Sources say Reliance is examining the offer and has yet to take a decision. Reliance will buy it only if the price is right. Otherwise, it could propose an alternative, where it would manage the production in the plant for some time in return for a fee, sources said.

Raymond officials in Mumbai were not available for comment.

Raymond Ltd itself is facing problems in its main divisions. Its textile operations, which contribute a major portion to its turnover, were hit by labour unrest last year. Cement operations were affected by poor price realisations and overcapacity. The company has also faced a lot of flak from investors over its wide diversification and unfocused nature.

Last year, its proposal to merge Raymond Synthetics with itself was scuttled by ICICI, the term lending institution. It said the merger would affect shareholder value and should not be taken up.

Sources said Raymond will have difficulty finding buyers for its stake in Raymond Synthetics. Apart from the financial health, the synthetic unit is located at Naini, near Allahabad, far away from nearby ports and the main polyester market in the west.

The transit time would itself be four to five days and the freight cost would be higher by Rs 1.5-2 per kg, explained sources.

The plant is new and the technology is from Toray Corporation of Japan, one of the recognised names in polyester industry technology. Raymond Synthetics has recently completed its expansion from 24,000 tonnes to 66,000 tonnes, making it a viable capacity.

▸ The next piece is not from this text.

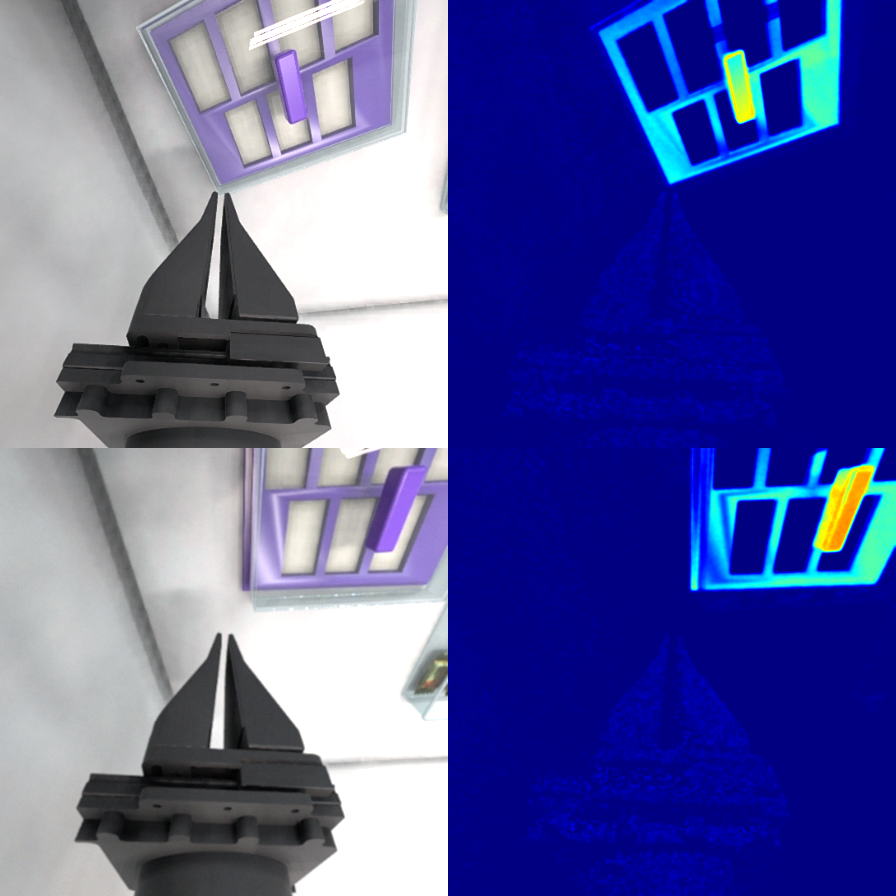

Given the financials, it would be difficult to find a buyer willing to pay more than Rs 4 per share, considering the buyer will have to take on the additional debt burden and equity, said an analyst.

Raymonds move comes when the polyester industry is in a deep crisis. Except a few players with large capacities, the smaller players with high cost of operations are slowly closing shop. JCT and Orkay are examples of this trend.